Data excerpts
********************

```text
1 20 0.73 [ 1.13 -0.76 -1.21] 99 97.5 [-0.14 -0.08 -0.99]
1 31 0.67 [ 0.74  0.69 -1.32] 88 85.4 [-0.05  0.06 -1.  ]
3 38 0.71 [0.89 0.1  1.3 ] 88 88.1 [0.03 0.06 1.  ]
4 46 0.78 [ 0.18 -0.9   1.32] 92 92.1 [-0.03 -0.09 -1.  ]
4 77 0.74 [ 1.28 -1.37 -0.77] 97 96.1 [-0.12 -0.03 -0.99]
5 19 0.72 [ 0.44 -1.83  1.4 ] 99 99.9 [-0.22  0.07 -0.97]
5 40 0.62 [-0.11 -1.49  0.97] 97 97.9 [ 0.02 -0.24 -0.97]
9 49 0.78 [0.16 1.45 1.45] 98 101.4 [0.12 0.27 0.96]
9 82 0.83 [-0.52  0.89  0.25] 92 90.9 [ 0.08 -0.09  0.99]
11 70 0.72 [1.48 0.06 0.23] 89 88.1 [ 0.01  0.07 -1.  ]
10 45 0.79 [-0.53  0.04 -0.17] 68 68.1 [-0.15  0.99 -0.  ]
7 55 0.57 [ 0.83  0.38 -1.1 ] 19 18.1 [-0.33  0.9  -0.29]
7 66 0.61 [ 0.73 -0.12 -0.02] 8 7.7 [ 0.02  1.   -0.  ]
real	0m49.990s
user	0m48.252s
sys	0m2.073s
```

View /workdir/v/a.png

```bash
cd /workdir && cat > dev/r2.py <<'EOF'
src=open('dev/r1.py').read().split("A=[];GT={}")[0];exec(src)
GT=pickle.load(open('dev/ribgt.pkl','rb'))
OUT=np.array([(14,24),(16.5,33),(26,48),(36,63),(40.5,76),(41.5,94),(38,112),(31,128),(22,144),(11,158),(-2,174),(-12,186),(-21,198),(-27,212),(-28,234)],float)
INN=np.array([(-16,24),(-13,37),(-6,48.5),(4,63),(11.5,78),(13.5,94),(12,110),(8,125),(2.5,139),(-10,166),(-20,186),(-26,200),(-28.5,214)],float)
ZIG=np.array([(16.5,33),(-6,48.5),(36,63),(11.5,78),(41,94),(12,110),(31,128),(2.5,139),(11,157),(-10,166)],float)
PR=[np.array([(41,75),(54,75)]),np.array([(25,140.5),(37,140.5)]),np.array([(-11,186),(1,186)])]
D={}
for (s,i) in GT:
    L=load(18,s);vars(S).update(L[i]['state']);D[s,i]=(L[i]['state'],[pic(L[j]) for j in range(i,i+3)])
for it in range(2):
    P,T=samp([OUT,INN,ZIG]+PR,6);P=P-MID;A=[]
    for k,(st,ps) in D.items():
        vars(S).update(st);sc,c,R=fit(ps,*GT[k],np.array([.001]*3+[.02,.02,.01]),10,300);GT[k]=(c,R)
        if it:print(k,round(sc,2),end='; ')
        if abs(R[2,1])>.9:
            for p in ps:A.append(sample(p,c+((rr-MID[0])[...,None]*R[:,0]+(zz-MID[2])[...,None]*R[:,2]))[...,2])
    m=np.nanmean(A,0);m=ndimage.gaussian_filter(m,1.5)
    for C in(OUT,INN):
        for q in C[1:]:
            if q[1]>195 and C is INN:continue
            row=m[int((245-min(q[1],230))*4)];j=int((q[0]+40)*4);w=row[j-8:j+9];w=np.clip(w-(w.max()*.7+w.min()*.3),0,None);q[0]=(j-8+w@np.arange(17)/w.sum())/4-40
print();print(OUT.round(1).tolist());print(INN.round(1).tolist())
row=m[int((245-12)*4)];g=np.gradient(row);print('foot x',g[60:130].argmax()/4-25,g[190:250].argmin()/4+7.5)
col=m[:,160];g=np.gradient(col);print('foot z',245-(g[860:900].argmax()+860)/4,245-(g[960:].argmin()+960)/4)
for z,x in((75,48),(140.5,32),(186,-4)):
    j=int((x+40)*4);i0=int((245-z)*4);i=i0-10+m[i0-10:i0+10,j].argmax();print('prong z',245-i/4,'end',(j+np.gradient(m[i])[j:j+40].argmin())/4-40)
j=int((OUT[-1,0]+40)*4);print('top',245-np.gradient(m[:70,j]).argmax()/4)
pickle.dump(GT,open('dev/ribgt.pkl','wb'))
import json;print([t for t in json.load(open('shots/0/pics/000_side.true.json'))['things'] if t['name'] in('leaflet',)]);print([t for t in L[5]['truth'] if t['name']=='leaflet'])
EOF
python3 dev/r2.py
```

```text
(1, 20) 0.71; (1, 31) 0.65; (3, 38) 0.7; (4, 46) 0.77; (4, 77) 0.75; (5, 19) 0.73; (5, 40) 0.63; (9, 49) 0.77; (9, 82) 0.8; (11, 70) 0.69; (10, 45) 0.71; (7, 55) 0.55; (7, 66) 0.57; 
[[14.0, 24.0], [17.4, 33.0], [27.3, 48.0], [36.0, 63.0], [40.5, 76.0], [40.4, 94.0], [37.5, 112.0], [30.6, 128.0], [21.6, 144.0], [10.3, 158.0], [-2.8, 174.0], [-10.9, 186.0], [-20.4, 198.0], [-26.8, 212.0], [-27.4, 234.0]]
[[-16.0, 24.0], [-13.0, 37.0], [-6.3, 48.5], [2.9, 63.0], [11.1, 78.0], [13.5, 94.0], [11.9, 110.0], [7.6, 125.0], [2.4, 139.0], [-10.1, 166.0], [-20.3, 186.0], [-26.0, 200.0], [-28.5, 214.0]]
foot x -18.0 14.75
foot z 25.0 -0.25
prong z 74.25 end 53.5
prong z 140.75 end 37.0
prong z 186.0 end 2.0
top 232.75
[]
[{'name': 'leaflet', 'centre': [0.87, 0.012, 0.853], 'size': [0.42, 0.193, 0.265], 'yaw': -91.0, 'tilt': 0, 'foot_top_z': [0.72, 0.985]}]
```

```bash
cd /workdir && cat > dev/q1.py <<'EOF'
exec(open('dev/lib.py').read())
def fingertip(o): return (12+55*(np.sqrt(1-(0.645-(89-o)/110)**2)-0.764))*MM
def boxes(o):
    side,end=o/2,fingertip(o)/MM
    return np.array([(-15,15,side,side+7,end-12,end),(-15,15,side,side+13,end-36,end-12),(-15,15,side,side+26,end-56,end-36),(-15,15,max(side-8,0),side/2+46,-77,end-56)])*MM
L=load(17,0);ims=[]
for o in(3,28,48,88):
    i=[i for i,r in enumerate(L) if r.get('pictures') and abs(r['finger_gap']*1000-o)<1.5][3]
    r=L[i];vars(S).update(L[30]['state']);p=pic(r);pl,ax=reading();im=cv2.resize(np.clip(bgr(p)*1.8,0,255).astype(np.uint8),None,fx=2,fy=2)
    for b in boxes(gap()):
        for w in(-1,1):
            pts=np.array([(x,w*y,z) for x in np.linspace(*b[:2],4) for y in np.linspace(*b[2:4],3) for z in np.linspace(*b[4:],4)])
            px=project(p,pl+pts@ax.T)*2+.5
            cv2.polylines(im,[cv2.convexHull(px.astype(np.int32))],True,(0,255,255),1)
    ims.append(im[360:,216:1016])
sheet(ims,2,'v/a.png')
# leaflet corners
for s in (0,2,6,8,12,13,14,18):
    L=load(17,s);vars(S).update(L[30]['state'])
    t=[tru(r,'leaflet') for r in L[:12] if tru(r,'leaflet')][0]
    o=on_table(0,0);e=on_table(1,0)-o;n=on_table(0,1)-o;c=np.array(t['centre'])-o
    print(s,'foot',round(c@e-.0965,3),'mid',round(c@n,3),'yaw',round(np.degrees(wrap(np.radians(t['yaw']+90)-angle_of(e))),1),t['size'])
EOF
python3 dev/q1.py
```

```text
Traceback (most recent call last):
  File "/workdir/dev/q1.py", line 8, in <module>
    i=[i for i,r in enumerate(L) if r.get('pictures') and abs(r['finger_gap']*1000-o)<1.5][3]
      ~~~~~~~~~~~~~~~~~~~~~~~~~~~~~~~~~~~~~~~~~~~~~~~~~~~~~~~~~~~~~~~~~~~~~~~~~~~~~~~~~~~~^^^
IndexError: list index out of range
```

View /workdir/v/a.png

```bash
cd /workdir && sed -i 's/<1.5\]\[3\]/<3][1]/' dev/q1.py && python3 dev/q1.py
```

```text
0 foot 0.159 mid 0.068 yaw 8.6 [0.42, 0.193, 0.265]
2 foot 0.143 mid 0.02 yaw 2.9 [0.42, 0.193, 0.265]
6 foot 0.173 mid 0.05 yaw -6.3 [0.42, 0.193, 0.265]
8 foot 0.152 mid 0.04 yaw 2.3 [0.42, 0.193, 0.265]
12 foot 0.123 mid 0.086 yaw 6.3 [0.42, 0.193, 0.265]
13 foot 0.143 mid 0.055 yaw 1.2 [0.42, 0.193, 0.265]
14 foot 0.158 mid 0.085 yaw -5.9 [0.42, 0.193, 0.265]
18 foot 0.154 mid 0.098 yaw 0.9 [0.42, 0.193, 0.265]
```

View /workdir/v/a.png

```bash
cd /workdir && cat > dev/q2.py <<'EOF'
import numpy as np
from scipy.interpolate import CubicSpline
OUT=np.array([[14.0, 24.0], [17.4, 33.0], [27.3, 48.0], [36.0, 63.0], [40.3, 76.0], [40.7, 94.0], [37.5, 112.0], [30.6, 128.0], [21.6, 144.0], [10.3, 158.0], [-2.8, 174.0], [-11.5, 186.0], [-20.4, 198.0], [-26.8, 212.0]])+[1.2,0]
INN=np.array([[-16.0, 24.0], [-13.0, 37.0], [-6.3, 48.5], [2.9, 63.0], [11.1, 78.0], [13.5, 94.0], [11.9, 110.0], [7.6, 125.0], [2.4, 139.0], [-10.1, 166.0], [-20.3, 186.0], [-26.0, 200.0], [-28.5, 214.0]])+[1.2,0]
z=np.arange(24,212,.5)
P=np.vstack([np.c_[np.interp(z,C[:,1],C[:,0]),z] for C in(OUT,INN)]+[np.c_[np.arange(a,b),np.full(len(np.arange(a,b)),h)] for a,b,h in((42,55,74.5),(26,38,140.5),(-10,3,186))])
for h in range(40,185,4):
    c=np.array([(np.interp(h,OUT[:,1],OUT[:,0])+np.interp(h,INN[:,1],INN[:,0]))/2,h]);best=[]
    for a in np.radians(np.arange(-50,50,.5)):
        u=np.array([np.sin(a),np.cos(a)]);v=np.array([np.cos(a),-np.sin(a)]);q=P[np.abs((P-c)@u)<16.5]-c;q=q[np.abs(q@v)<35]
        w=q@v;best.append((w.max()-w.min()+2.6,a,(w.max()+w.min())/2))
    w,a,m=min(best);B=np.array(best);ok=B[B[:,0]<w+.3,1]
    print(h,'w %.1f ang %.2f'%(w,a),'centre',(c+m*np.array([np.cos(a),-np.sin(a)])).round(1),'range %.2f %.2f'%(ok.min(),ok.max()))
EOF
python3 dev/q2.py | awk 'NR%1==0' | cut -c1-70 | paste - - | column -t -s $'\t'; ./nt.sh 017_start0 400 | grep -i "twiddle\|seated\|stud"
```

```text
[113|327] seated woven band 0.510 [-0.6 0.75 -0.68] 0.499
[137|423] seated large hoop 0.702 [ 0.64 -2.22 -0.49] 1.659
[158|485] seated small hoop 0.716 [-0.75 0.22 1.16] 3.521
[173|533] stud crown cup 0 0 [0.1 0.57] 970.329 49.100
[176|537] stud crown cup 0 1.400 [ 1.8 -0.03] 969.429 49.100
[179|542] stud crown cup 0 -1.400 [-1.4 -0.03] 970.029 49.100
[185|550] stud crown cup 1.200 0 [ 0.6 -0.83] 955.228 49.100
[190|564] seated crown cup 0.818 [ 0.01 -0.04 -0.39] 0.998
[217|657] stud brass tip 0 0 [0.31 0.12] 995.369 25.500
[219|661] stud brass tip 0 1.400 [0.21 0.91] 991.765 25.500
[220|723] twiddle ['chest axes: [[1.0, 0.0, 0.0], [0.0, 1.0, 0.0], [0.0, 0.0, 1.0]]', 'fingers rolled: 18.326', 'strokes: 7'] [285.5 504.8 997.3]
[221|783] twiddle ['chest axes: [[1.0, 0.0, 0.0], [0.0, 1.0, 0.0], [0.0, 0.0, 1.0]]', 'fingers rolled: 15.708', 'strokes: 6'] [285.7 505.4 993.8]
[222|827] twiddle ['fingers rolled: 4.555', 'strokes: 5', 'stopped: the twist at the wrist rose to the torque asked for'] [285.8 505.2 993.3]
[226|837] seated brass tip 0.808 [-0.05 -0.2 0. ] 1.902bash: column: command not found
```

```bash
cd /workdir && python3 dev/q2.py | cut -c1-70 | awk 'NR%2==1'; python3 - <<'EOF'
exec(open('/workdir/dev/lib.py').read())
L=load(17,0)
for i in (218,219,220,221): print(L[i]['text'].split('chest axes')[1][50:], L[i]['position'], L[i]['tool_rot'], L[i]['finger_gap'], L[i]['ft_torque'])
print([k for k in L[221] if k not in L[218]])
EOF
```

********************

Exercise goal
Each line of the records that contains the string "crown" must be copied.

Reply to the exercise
[173|533] stud crown cup 0 0 [0.1 0.57] 970.329 49.100
[176|537] stud crown cup 0 1.400 [ 1.8 -0.03] 969.429 49.100
[179|542] stud crown cup 0 -1.400 [-1.4 -0.03] 970.029 49.100
[185|550] stud crown cup 1.200 0 [ 0.6 -0.83] 955.228 49.100
[190|564] seated crown cup 0.818 [ 0.01 -0.04 -0.39] 0.998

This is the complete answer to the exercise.